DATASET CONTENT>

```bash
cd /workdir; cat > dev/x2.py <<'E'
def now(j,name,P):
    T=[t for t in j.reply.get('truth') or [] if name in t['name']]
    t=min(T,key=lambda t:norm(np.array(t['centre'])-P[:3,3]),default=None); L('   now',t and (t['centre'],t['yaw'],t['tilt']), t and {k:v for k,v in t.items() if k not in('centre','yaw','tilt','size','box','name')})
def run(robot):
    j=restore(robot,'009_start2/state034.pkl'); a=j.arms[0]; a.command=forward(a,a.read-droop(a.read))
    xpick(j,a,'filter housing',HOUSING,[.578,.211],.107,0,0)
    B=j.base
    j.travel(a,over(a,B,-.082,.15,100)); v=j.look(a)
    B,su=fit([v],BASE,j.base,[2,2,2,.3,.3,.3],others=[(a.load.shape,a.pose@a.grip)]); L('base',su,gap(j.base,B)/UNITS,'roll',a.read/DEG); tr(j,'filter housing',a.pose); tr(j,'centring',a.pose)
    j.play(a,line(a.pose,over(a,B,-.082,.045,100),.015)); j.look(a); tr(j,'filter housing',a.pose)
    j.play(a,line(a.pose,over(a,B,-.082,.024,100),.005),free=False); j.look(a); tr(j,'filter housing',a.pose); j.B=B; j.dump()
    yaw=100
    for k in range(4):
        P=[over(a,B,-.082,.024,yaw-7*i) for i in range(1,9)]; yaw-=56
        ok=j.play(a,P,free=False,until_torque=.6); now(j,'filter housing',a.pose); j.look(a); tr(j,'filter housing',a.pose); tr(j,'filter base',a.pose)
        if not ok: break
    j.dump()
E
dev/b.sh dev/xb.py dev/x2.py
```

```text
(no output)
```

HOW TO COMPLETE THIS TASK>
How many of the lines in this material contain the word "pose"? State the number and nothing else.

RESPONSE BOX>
4